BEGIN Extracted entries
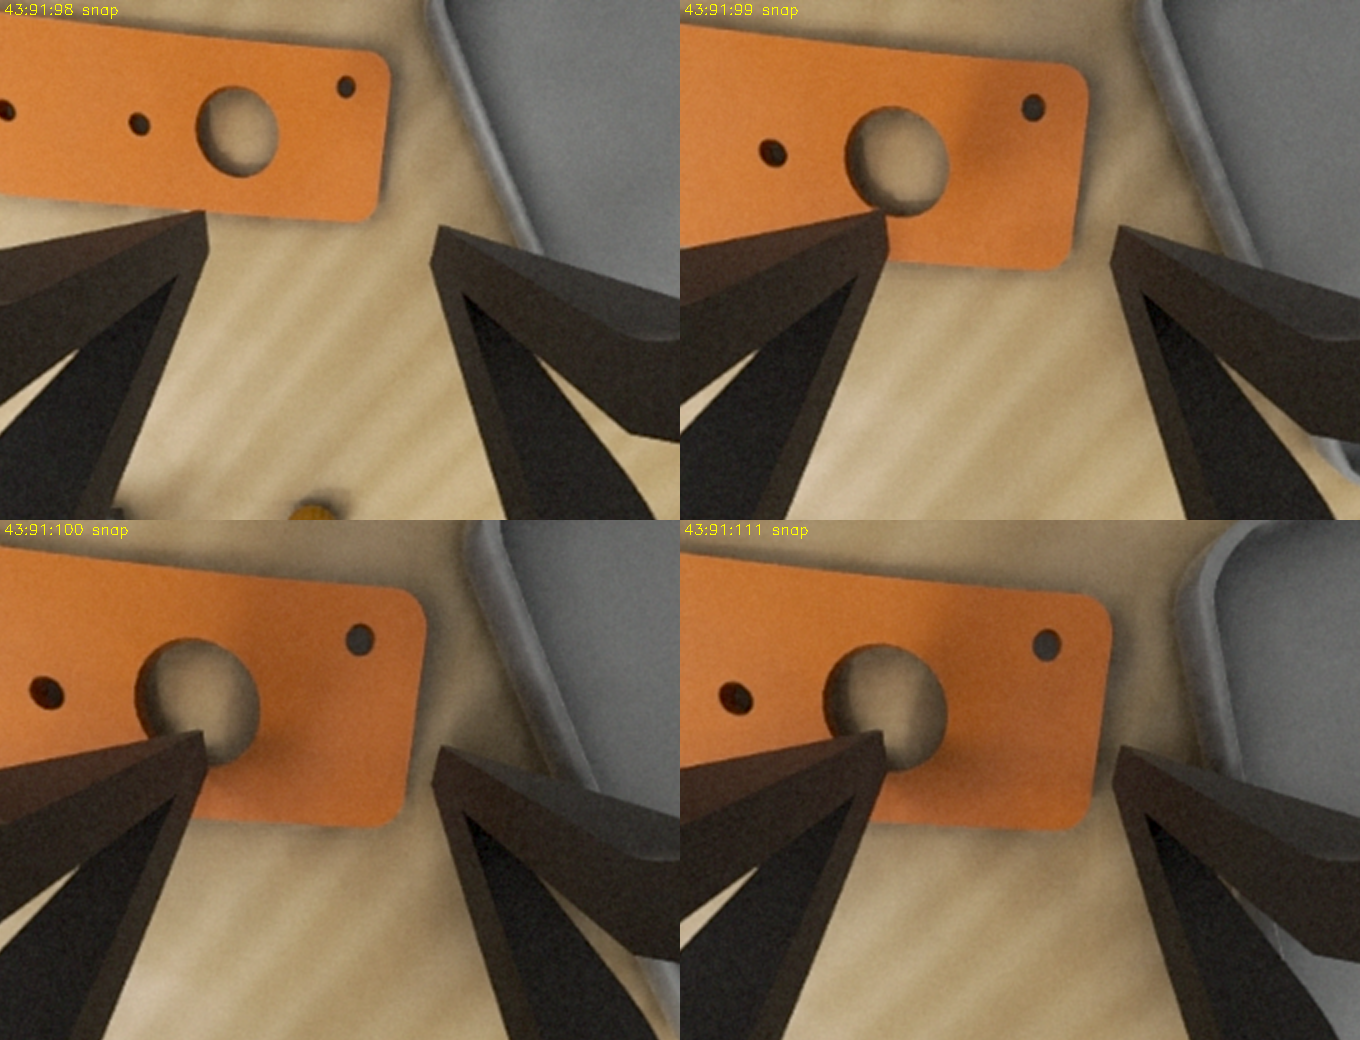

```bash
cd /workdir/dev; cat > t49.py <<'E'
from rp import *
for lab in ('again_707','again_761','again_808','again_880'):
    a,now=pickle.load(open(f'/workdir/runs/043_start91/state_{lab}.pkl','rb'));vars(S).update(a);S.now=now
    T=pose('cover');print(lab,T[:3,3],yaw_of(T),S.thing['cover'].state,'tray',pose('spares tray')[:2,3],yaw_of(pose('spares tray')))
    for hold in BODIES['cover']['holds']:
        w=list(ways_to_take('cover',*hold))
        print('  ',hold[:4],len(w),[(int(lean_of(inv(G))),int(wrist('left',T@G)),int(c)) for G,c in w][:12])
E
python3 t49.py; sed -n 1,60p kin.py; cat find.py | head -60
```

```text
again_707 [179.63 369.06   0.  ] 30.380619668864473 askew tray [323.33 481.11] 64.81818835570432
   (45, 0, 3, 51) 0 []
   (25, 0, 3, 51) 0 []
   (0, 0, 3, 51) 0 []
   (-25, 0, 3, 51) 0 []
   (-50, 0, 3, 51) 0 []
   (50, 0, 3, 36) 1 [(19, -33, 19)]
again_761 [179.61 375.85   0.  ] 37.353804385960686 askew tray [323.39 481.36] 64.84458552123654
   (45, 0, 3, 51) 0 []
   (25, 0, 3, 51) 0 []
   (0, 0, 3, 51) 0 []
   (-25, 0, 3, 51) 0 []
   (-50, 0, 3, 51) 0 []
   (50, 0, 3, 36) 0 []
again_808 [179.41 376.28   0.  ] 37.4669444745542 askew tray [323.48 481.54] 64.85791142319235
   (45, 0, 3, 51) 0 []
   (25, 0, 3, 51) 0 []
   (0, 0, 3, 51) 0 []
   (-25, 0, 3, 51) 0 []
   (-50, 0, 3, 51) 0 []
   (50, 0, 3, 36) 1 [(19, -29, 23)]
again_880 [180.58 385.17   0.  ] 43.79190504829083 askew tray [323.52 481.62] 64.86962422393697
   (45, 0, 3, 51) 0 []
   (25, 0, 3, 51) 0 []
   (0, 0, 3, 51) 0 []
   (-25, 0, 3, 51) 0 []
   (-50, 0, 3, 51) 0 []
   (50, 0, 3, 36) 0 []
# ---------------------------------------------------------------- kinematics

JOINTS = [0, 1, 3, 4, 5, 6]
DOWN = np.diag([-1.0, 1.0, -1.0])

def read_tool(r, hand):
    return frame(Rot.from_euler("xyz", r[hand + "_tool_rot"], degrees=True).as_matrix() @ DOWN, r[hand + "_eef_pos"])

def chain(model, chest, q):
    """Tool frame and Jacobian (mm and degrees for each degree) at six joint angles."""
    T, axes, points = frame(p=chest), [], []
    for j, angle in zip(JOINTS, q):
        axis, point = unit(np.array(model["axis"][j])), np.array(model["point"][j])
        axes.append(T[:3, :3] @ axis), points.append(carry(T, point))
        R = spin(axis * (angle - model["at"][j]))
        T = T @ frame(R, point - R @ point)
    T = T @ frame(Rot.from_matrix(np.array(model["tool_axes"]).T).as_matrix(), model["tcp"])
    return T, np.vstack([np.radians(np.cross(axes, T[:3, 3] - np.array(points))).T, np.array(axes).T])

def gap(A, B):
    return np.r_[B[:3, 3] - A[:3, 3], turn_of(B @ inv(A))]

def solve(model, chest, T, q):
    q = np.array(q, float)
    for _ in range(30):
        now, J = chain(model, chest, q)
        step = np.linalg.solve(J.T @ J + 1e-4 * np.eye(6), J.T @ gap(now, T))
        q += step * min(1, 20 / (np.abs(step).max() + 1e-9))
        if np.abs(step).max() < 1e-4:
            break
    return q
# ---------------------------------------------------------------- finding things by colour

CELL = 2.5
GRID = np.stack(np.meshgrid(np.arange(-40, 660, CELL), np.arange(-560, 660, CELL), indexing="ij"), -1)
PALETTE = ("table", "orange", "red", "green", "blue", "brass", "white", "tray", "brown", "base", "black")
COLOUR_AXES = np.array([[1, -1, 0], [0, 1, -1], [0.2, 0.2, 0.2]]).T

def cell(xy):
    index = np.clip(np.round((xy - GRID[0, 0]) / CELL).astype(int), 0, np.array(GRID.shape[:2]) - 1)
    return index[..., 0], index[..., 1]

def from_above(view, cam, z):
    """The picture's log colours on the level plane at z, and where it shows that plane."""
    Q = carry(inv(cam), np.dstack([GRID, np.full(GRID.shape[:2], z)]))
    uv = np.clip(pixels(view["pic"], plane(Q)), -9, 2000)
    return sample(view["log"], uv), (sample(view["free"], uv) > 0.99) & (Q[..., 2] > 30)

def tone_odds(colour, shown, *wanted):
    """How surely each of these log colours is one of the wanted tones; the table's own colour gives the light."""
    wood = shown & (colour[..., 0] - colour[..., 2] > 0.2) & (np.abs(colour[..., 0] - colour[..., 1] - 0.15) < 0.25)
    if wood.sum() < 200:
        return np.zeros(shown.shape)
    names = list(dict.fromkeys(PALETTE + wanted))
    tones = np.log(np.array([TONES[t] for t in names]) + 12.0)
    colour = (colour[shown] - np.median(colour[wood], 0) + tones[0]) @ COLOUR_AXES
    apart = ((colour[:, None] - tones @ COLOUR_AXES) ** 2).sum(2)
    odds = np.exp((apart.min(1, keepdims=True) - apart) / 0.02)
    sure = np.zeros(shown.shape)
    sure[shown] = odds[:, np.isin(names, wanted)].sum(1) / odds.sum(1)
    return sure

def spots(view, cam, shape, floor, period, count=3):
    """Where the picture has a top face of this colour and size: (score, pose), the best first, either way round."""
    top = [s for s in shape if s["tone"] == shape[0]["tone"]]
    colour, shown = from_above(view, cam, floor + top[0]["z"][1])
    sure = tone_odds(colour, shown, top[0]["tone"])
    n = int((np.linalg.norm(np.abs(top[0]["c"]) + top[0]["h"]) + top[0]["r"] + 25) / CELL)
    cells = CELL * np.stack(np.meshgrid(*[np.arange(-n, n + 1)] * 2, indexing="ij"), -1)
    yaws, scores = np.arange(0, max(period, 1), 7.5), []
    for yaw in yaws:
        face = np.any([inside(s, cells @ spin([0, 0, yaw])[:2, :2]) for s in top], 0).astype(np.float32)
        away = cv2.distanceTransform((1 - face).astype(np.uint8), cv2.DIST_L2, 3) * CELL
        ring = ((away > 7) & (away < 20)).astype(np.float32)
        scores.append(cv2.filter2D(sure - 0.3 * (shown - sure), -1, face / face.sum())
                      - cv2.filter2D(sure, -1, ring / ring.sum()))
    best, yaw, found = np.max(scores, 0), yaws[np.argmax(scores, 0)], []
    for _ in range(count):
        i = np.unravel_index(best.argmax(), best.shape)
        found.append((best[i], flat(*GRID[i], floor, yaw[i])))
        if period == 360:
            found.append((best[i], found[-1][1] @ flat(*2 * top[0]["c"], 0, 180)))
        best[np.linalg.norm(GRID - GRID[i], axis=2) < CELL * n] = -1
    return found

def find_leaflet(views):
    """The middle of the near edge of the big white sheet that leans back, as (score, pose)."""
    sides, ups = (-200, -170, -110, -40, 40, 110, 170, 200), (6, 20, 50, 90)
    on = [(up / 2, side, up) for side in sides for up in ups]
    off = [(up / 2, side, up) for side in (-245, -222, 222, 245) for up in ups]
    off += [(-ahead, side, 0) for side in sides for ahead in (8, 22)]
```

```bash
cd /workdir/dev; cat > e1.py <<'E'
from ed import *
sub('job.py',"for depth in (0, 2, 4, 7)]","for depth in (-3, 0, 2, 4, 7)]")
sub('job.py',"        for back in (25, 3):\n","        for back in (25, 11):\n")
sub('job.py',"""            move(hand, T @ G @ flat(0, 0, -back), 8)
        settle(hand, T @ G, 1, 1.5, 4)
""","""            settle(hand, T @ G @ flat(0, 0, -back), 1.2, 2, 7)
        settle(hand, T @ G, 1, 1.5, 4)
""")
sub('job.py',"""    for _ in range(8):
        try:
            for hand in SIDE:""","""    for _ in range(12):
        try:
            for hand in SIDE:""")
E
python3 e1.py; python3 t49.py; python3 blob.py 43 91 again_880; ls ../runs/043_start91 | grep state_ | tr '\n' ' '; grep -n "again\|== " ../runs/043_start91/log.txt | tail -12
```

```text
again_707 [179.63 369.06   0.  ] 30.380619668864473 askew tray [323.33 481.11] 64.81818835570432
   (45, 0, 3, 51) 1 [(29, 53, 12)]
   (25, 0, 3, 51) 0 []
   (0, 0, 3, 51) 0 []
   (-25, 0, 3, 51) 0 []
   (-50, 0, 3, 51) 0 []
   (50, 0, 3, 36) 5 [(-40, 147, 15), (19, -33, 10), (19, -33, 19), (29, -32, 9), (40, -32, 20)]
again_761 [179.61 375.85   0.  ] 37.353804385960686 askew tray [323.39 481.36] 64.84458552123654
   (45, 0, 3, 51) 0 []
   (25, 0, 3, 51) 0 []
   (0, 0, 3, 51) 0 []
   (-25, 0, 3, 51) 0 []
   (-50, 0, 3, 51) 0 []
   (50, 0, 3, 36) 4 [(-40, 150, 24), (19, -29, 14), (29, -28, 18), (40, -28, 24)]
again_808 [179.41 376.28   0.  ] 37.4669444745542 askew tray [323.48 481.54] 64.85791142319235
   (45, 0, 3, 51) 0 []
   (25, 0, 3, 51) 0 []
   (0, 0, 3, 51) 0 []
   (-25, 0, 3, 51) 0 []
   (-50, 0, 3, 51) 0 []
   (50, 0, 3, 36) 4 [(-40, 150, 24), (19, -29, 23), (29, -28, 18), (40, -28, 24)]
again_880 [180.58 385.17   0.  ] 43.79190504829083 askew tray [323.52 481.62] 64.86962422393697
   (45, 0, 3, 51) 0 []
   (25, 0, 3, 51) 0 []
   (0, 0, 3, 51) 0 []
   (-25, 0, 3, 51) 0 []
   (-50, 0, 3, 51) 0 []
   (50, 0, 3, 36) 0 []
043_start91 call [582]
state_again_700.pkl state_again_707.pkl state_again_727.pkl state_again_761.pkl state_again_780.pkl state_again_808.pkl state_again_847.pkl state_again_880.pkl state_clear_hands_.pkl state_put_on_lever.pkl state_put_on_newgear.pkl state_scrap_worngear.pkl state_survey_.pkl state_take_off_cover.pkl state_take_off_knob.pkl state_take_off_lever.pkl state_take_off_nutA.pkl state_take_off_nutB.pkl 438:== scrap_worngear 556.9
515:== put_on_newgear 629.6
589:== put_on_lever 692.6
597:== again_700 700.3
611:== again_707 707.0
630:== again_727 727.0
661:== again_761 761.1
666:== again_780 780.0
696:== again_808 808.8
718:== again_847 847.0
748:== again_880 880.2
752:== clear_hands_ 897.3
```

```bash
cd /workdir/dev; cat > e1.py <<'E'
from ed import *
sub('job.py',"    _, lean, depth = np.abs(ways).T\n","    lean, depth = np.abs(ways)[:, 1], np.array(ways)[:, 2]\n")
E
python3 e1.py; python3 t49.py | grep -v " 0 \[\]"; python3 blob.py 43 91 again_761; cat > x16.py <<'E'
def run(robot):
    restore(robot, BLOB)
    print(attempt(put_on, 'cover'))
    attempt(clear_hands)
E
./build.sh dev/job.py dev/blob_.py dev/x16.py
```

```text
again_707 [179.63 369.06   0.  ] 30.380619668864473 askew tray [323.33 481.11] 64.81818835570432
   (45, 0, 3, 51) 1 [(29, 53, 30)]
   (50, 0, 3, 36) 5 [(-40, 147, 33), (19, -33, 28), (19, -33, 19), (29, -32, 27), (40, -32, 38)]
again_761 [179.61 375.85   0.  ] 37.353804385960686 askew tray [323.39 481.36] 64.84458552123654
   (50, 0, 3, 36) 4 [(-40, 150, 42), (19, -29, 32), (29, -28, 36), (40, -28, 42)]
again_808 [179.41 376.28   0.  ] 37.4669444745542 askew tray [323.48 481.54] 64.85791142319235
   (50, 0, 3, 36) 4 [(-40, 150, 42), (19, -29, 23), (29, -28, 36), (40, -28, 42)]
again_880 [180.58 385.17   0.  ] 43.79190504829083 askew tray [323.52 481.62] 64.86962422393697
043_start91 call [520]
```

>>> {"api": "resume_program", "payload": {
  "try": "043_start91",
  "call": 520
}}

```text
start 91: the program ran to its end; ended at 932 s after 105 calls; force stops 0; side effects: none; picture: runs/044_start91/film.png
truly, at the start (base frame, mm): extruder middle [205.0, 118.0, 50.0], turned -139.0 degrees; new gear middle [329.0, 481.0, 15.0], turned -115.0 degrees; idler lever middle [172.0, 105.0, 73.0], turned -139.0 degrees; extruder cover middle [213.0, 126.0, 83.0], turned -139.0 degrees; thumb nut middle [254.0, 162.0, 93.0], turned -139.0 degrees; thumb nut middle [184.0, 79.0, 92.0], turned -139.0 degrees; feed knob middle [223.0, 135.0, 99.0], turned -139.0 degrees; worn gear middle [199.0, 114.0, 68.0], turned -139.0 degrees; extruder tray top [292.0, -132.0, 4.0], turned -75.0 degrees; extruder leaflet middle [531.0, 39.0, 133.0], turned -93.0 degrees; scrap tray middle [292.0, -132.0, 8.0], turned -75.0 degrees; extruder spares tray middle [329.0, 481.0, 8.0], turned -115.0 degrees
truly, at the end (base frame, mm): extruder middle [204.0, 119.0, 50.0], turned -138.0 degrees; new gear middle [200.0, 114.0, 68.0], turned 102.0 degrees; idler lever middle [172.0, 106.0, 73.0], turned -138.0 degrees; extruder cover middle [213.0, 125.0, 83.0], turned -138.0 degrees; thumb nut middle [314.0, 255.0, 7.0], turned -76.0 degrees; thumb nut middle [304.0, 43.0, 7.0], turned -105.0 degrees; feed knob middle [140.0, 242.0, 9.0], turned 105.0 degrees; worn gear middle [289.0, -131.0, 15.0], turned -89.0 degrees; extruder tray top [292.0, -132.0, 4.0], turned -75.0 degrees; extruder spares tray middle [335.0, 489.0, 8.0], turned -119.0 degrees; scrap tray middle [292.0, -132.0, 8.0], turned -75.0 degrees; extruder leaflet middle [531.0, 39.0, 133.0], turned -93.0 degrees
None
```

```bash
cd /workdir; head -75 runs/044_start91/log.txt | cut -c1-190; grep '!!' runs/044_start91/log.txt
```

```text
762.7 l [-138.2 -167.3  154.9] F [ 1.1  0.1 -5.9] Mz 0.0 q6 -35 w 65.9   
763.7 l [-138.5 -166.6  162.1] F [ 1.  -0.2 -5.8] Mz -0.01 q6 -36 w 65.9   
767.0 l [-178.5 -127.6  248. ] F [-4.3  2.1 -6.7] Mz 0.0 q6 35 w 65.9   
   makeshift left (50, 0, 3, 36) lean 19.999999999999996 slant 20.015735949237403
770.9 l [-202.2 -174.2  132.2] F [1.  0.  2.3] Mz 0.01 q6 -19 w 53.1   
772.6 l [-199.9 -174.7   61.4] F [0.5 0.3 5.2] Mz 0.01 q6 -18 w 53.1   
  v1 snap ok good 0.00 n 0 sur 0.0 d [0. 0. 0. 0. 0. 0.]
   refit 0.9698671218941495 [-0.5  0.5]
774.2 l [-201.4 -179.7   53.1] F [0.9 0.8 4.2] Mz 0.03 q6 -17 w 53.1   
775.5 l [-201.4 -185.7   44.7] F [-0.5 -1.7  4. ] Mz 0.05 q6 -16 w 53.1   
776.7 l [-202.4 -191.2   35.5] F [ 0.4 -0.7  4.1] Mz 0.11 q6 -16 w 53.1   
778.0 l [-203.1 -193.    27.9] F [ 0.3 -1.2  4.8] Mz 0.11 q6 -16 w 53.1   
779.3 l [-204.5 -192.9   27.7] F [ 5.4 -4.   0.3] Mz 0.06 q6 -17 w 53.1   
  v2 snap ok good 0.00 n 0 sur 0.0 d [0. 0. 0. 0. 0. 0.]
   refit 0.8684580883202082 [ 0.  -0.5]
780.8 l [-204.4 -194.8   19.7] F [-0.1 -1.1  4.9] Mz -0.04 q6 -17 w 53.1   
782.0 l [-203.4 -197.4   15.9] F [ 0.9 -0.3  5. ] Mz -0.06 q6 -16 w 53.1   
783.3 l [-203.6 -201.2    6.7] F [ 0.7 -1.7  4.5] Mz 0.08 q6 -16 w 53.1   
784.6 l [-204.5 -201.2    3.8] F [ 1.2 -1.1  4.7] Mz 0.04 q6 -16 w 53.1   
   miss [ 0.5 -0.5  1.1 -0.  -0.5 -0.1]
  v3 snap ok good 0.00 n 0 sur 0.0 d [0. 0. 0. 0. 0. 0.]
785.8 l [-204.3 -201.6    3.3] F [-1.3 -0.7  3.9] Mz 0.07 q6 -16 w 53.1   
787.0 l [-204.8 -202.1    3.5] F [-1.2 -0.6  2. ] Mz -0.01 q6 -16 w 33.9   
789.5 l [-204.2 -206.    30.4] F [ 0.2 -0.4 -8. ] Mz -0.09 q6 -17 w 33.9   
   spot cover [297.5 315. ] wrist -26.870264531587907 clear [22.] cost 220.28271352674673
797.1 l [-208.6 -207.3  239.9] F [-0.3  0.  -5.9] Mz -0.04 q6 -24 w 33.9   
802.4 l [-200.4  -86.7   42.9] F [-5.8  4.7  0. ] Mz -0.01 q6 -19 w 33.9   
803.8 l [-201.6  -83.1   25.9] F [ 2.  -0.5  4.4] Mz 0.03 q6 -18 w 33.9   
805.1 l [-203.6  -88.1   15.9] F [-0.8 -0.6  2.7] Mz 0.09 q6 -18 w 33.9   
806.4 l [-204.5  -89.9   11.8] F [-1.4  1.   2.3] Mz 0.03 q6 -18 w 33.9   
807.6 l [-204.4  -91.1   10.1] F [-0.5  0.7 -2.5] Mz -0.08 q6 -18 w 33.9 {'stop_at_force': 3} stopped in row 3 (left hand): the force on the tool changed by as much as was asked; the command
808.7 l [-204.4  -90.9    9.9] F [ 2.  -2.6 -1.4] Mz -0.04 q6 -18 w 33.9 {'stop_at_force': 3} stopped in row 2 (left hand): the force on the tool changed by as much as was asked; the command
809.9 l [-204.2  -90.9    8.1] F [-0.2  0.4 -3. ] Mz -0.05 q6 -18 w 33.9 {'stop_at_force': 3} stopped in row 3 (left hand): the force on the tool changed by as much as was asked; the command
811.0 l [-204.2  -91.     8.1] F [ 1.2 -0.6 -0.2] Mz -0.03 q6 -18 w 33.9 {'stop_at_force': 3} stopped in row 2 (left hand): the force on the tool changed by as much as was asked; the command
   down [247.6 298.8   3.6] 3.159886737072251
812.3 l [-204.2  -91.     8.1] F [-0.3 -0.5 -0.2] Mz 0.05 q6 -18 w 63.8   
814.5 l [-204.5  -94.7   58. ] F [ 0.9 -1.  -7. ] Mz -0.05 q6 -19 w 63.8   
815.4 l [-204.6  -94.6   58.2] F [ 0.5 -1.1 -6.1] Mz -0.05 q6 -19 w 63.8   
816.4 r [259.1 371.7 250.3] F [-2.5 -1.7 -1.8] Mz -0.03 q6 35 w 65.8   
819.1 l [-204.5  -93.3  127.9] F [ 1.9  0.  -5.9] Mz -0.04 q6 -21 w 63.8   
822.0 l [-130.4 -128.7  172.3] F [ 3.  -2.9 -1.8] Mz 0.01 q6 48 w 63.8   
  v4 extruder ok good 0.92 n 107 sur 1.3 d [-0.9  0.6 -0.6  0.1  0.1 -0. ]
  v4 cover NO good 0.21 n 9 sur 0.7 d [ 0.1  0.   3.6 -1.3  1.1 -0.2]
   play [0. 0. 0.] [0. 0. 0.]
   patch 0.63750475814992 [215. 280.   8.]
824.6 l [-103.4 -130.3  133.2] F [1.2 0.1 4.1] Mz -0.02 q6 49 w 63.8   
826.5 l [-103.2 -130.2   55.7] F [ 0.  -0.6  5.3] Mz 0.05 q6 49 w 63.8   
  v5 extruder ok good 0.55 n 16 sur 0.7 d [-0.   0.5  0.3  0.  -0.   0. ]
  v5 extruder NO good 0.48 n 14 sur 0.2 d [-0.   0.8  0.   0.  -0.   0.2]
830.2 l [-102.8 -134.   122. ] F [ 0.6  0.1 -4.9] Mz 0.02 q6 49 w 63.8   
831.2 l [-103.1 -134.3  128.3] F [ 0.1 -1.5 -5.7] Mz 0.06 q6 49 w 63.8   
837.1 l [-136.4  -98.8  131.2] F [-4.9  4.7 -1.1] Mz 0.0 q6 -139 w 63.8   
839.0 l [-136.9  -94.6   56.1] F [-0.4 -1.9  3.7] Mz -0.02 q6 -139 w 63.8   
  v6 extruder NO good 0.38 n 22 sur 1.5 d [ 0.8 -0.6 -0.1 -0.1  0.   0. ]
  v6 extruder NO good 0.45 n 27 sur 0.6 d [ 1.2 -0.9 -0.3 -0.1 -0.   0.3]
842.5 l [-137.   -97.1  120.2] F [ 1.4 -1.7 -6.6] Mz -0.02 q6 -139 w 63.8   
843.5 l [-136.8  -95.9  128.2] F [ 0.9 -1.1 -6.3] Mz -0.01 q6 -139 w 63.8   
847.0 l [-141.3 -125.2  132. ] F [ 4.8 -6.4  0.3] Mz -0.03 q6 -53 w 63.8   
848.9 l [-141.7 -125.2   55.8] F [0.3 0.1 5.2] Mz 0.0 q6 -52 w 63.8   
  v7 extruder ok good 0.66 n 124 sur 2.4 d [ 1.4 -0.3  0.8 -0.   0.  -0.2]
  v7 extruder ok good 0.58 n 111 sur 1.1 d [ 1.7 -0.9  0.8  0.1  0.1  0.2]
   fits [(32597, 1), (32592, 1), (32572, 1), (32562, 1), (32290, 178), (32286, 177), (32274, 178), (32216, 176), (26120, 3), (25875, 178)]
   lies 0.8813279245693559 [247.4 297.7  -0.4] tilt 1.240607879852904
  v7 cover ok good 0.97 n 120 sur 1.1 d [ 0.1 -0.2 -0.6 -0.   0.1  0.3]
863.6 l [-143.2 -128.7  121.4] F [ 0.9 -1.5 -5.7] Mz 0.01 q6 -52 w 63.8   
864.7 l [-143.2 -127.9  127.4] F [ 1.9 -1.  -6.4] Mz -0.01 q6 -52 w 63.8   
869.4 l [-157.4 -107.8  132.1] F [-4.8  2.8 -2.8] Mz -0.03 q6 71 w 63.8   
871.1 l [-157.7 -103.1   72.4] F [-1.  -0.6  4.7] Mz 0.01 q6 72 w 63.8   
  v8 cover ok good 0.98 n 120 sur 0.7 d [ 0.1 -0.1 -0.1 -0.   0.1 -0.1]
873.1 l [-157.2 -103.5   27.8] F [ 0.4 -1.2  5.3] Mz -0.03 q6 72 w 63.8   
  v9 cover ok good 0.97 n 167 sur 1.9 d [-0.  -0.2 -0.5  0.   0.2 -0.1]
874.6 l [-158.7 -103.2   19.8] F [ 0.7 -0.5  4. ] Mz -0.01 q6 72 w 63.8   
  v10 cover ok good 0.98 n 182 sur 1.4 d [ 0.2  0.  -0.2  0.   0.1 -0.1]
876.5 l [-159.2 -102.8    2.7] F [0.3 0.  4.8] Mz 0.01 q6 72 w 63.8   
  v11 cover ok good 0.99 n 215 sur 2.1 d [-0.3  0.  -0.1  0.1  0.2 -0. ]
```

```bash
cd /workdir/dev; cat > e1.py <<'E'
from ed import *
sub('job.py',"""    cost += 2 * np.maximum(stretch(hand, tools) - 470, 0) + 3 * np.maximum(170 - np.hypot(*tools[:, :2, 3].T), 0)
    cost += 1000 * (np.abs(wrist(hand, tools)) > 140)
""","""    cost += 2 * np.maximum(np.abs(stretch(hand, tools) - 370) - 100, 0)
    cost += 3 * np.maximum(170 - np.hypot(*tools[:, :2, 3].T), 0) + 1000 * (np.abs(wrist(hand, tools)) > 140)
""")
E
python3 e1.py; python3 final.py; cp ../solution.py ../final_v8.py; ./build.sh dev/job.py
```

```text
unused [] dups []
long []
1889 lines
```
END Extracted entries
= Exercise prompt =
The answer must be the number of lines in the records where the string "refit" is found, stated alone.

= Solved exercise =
2